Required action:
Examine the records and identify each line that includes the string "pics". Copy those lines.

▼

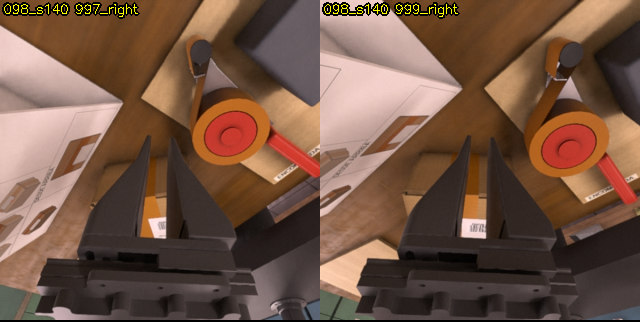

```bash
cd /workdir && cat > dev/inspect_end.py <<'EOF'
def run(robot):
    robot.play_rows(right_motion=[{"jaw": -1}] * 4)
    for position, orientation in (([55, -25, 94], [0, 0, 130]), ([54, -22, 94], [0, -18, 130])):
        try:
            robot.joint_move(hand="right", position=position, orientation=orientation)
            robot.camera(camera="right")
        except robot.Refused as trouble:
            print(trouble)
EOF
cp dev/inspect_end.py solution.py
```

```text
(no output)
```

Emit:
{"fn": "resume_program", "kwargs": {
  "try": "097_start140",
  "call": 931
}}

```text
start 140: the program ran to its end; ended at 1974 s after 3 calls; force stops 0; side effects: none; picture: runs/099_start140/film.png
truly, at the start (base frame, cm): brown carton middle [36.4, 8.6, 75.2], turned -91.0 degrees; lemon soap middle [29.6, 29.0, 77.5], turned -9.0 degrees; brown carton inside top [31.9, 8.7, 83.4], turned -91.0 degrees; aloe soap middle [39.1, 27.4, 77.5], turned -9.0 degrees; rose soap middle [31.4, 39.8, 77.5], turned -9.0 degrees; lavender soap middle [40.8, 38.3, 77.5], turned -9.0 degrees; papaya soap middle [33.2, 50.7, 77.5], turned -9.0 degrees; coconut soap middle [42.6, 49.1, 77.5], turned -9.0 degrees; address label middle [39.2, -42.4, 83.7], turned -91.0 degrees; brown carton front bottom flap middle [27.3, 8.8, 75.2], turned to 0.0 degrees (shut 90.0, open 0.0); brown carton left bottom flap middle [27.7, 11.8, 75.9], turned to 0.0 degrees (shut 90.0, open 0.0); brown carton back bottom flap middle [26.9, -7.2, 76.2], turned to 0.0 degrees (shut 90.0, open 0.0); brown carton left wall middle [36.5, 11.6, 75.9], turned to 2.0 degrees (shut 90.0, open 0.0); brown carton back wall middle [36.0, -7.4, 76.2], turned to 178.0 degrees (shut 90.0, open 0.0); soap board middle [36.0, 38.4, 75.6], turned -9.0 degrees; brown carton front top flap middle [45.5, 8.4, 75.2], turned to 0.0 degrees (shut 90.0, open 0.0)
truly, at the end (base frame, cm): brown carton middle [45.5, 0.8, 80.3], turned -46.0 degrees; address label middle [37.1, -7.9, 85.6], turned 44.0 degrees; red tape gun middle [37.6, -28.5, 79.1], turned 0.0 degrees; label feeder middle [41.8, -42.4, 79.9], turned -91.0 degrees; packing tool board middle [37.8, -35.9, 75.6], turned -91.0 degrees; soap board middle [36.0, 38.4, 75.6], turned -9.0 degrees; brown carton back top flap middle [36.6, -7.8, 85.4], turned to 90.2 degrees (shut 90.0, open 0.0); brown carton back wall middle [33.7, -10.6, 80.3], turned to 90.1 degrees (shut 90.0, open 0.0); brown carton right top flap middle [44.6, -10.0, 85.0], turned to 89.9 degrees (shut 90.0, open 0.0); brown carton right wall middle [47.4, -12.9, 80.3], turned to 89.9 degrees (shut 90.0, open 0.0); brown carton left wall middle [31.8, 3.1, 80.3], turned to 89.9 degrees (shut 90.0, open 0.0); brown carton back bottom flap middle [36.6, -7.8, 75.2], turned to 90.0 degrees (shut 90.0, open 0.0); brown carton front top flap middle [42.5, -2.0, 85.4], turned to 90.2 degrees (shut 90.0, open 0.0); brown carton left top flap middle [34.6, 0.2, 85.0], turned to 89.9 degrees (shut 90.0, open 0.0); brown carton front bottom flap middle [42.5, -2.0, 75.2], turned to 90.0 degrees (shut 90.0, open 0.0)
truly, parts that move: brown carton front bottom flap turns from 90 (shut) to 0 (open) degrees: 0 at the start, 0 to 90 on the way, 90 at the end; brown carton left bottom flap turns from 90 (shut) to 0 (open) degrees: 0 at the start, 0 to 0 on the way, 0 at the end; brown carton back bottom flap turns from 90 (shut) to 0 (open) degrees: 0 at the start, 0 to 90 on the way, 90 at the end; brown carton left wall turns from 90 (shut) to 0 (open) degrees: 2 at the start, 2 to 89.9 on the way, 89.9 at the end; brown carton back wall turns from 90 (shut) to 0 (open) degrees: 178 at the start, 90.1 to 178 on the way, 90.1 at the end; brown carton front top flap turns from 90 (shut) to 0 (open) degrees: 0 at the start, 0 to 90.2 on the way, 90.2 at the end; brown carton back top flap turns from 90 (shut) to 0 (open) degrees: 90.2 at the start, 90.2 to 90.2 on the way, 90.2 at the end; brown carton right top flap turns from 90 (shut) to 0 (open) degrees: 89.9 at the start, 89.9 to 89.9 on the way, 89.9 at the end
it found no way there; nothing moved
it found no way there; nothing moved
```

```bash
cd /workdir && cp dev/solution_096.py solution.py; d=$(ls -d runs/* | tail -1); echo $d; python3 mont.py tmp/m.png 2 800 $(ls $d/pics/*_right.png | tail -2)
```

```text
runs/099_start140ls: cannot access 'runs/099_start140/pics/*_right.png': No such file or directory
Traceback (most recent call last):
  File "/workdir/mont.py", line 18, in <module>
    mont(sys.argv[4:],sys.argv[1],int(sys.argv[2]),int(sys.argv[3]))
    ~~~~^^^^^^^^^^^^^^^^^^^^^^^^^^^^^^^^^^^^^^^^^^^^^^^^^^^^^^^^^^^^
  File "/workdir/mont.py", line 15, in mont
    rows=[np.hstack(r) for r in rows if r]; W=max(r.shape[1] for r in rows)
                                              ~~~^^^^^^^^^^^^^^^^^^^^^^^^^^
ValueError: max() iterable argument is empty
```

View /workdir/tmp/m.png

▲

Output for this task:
cd /workdir && cp dev/solution_096.py solution.py; d=$(ls -d runs/* | tail -1); echo $d; python3 mont.py tmp/m.png 2 800 $(ls $d/pics/*_right.png | tail -2)
runs/099_start140ls: cannot access 'runs/099_start140/pics/*_right.png': No such file or directory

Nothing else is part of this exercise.